The taste of copper clung stubbornly on his tongue. Every swallow dragged the memory back—of shadows lashing, of a goblin's throat snapping like dried twigs. A small victory, yes, but not without a cost: his body had betrayed him. His chest had burned, his muscles had shaken, and he had collapsed against the bed afterward, heaving like a dying man. A king should not gasp for breath the way mortals did.

Azrael sat now at the desk, hunched over in Kai's narrow chair like a predator caged in straw. His eyes fixed on the strange glowing slab he had thrown down last night. Still glowing. Still alive, in its way. The "phone." The word surfaced from Kai's lingering memories, patched together like old cloth.

It wasn't just glowing. It was screaming—shaking the desk with its pitiful vibrations, its shrill cry repeating again and again, as if demanding his attention.

Azrael's shoulders stiffened. "What sort of pathetic relic shrieks for its master?" The words spilled, a low growl under his breath.

He prodded the thing with one finger, not gently, as though it might bite. The surface shifted when he touched it. Numbers flickered. Words marched across it. Strange little pictures. The light was too clean, too sterile, stabbing at his eyes.

His instincts told him this was magic, some trapped soul bound to serve. Yet even his oldest demonic wisdom failed at reading these marks. His mind braced for patterns of conquest, weapons, strategies—but this? Symbols and pictures? Hollow distractions.

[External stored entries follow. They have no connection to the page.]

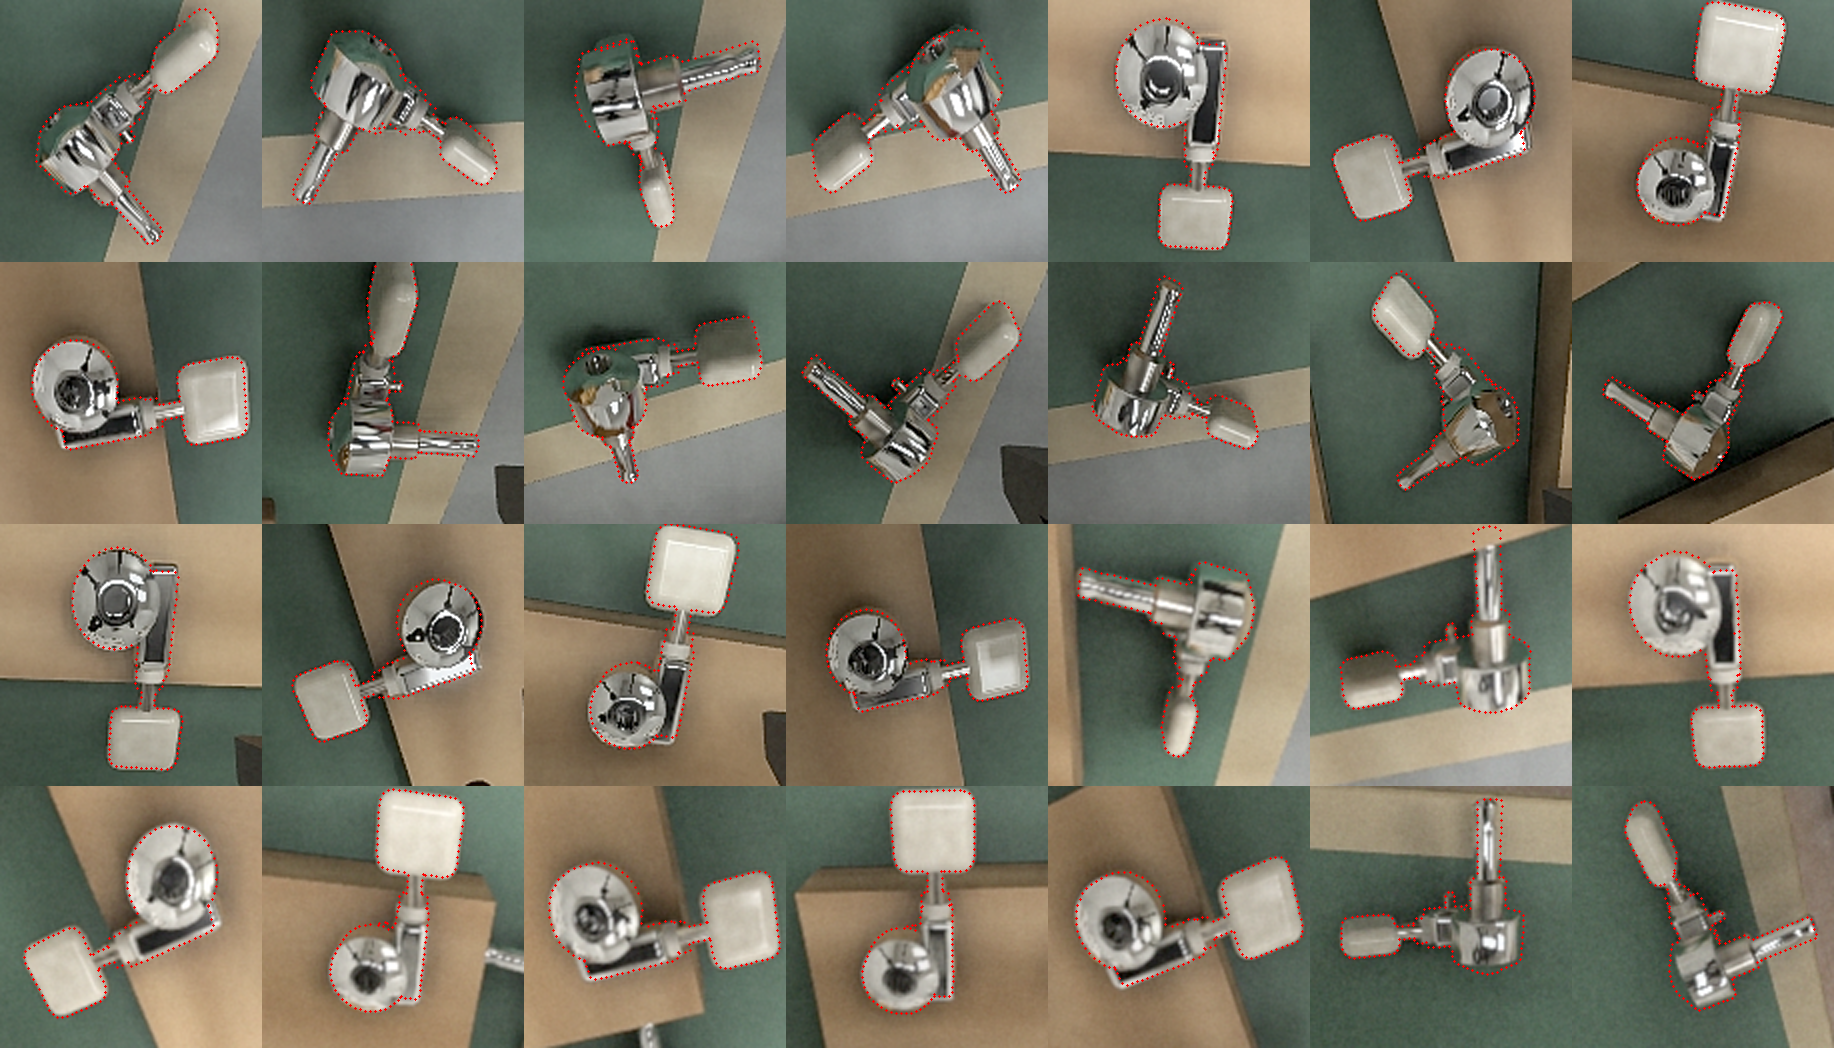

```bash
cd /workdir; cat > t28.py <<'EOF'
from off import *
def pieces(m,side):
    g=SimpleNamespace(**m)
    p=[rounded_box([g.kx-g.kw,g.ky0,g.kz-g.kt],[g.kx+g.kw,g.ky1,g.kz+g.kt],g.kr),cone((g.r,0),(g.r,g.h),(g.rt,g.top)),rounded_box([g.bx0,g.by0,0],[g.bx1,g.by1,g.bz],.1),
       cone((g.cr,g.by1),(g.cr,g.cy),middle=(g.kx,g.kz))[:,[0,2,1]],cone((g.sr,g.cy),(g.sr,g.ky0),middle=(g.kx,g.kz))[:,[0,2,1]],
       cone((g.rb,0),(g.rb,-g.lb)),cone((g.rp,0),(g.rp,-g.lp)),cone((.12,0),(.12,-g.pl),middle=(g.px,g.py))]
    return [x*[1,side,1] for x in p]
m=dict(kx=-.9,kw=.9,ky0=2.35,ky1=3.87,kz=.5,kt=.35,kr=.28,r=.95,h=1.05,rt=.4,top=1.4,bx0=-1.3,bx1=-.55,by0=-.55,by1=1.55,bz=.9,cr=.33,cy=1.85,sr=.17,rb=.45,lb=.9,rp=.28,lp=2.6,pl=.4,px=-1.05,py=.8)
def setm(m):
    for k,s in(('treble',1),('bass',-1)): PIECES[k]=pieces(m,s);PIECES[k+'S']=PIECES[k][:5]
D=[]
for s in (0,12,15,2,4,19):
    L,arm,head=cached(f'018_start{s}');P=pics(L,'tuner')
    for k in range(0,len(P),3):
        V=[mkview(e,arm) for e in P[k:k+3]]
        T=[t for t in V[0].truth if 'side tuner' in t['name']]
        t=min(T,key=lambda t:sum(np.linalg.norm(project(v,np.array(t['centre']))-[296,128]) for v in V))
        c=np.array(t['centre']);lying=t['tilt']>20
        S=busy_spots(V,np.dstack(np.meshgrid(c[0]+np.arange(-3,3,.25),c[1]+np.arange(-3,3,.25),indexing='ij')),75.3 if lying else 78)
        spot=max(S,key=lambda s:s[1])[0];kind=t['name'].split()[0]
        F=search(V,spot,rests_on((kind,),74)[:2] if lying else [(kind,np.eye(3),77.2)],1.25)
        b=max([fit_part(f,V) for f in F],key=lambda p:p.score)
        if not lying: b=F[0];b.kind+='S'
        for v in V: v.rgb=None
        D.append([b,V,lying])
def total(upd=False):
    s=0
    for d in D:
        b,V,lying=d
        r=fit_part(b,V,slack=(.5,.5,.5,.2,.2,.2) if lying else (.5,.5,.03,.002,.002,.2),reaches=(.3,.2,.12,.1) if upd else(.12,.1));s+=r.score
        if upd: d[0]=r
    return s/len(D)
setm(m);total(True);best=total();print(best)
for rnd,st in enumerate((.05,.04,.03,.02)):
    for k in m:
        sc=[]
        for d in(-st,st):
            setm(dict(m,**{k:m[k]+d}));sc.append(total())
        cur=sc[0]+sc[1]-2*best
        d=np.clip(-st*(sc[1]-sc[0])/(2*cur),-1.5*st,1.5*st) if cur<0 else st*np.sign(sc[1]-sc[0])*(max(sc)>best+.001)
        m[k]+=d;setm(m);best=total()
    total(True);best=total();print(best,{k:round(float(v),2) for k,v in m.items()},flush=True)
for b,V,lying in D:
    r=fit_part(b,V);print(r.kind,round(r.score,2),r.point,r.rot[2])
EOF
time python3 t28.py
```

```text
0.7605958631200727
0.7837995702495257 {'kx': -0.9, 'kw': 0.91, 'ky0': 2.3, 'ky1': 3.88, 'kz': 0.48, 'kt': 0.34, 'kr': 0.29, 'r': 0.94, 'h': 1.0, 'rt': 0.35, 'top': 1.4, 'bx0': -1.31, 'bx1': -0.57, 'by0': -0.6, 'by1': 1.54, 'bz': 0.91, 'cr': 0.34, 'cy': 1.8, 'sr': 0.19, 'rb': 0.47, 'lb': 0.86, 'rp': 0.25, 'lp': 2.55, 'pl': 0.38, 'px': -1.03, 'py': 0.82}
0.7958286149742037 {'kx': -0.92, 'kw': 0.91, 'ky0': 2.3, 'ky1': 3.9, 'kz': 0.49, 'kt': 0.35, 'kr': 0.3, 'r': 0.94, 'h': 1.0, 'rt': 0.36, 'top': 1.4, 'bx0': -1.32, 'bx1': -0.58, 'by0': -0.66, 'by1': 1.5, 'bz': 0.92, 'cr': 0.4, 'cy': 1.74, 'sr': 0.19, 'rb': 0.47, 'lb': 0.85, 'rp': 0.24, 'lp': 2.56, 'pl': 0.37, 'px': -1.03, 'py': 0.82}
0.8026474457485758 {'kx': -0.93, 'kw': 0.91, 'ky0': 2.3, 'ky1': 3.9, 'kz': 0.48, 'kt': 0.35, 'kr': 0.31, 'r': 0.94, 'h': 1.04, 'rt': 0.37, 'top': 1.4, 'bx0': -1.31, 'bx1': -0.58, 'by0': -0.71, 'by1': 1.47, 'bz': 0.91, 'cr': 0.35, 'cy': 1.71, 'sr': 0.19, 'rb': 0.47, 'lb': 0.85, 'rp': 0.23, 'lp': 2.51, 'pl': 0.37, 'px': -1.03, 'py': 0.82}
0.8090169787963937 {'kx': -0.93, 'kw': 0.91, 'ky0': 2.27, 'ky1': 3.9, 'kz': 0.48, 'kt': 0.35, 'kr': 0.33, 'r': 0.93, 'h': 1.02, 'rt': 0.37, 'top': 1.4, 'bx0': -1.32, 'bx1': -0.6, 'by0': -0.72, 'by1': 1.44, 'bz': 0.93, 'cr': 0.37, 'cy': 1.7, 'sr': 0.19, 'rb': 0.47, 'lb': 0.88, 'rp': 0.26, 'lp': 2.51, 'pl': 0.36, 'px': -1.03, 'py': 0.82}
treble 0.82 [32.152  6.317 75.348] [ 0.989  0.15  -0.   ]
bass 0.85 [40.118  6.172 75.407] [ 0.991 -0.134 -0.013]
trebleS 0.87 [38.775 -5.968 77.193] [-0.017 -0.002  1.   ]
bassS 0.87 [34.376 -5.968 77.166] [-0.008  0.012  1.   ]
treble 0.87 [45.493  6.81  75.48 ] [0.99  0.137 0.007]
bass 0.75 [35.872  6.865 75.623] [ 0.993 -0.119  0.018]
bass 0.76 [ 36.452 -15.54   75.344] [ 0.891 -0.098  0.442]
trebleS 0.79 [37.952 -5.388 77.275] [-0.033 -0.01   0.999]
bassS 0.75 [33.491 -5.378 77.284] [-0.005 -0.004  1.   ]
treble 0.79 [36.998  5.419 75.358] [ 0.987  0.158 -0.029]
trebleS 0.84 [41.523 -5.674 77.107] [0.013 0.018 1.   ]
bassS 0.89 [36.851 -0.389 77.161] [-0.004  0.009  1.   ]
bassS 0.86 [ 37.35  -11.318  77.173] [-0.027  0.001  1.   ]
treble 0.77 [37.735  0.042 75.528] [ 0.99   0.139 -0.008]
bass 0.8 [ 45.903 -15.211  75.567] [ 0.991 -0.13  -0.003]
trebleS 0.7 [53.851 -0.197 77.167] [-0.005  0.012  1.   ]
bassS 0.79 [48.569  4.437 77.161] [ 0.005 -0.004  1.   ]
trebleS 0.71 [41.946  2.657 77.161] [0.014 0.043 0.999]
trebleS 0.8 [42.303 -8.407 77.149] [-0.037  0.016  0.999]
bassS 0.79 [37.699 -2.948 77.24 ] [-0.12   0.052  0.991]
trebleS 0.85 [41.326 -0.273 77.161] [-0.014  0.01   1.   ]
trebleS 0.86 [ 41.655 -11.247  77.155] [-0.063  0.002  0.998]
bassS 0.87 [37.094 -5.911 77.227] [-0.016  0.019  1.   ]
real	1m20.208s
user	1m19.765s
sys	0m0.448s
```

Kai's faint presence stirred somewhere deep inside—old habits, nameless fragments. Alarm. Work. Late. Whispers, nothing more. Not wisdom. Not skill. Desperation carved into old memory.

Azrael's lip curled. Work… Was that all this body had lived for? Work? Not conquest, not battle, not claiming thrones, but… lifting boxes? Serving for coins tossed like scraps?

He shut the screen off with a grunt, dragging a breath through lungs that wheezed like defective bellows. This shell was too small.

He stood, pressing a palm to the desk as his balance swayed. His knees buckled slightly; his shoulders ached from the act of pushing himself upright. The humiliation of even standing made his teeth clench. Still—he wandered the small apartment.

Four walls. Narrow, suffocating. No lava rivers underfoot, no throne, no banners. Just peeling wallpaper smeared with time's filth.

He dragged a hand over the cracked sink. He brushed dust off ugly, chipped bowls stacked on the counter. His fingers caught the limp fabric of shirts hung by the door—clothes slack, drained of any pride or presence.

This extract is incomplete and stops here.